Poet Laureate and anorexic icon Louise Glück died this past week. I started reading this dense tome of her poems over the summer. Here she is with words for us all, especially in these times:

The tragedy of anorexia seems to me that its intent is not self-destructive, though its outcome so often is. Its intent is to construct, in the only way possible when means are so limited, a plausible self… I was afraid of psychoanalysis in conventional ways… Periodically, in the course of those seven years, I’d turn to my doctor with the old accusation: He’d make me so well, so whole, I’d never write again. Finally, he silenced me; the world, he told me, will give you sorrow enough.

A thing that happens to me often now while Googling is that I just stumble upon someone’s thesis (heard a good joke once that no one ever reads your thesis except you and your advisor; not true, I’m finding them on Google). I liked the premise of this one, on Glück, from a master’s student at a Swedish University: that lyric poems are a better way to capture the experience of anorexia than memoirs, which are bound by time, place, and narrative flow.


This is what my belly looks like. Honestly, I’ve been looking back at a lot of ‘00s photos lately, and it feels crazy to say that the standards for how our stomachs look have actually gotten so much higher since then.

Doing essential things makes time for everything else.

Self-checkout is a failed experiment.

An excellent (NSFW) story about Arnold Schwarzenegger at a party back in the ‘80s, via Charlie Day via Danny DeVito.

Drink

I need to shout something at teens doing intensive skincare regimens: skincare is for people with skin that no longer automatically does what your teen skin does!! Skincare products with retinoids and lighteners and stuff are for those of us whose agèd cells now only turn over at a snail’s pace, and we have to make deals with the devil and spend exorbitant amounts of money to keep shocking them back to life. (Honestly, even a lot of what we are sold is junk. Chemical exfoliant, retinoid, moisturizer, SPF, good; everything else, side-eye.)
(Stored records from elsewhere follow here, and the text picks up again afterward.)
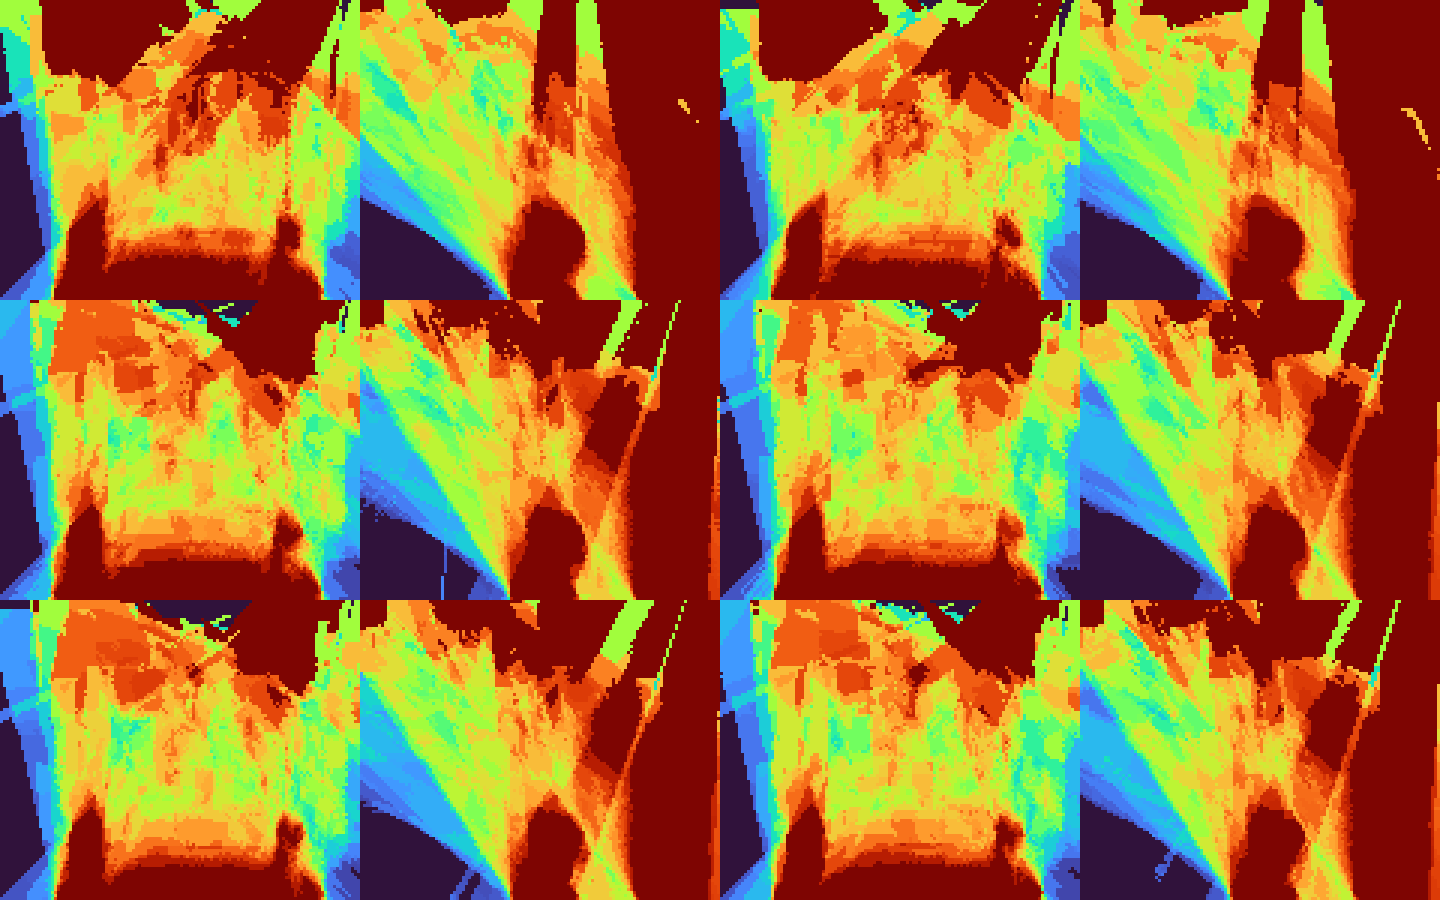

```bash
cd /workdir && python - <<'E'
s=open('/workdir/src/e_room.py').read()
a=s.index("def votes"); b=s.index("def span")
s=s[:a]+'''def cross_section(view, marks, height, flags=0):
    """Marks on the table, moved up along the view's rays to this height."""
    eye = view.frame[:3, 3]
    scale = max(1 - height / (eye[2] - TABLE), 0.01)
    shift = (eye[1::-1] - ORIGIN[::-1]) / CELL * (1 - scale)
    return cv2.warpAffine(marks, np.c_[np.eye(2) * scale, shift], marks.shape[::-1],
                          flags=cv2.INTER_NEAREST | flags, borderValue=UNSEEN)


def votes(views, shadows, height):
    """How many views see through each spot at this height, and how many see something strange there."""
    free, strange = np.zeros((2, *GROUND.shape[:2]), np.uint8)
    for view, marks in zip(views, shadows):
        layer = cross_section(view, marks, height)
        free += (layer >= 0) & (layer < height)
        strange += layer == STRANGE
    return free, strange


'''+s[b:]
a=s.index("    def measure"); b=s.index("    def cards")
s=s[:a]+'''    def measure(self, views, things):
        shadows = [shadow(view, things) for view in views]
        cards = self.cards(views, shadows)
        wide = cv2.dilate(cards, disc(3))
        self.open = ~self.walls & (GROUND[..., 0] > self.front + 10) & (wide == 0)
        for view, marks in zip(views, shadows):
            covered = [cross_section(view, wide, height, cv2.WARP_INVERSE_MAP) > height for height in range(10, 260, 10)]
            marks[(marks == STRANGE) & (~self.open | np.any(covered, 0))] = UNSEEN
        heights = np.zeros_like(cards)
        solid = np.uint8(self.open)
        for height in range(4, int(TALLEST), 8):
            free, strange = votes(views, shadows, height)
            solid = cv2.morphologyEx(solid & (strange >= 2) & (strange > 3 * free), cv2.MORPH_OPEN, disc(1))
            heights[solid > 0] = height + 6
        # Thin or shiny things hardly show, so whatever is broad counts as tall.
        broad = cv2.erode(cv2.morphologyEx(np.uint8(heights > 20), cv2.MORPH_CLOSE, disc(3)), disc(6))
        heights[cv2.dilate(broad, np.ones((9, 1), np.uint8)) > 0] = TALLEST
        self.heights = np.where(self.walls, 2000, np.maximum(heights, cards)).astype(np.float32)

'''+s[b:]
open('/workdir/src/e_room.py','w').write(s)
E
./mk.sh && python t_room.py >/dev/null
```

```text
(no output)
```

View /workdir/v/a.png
That’s not you! Take those 25 DAILYYY minutes of your life back, I’m begging you. Put an SPF on and then go get in trouble or study for a test or kiss a boy or just drive around in your car listening to, I don’t know, 100 gecs or whatever it is you kids do. You will spend all of your long adult years feeling like you have no choice but to go through those motions, and it’ll come sooner than you’re ready. Nana Casey promises you this.


“I always say, ‘Believe everything a woman says unless she tells you her periods are normal.’”

@microscopicture

Rest

The whole Whole Earth Catalog body of work has been digitized by Internet Archive. I’ve been kind of fascinated by it ever since Steve Jobs referenced it in his Stanford commencement speech, like a fucking nerd.

How to fix the internet, by one of my faves Katie Notopoulos.

In the riot grrrl archives.

Ten documentaries to watch on Palestine.

Ursula K. LeGuin: “Dictators are always afraid of poets.”


Lastly, a programming note: I’m in the home stretch of writing my book, so things may be a little light around here for the next few weeks. However, I can reveal I am setting the dates for PLATESLAM 2023 for December 15-17 of this year. Plan accordingly! Pick your PRs, adjust your training, and start getting fired up if you want to be included in this year’s highlights reel! More details to come as the dates approach :)

PLATESLAM 2022 highlight reel ~

That’s all for this week! I love you for reading, thank you, let’s go—

[F1] Someone is going to say to me “velocity-based training,”; don’t worry, I know. Also, Crossfit.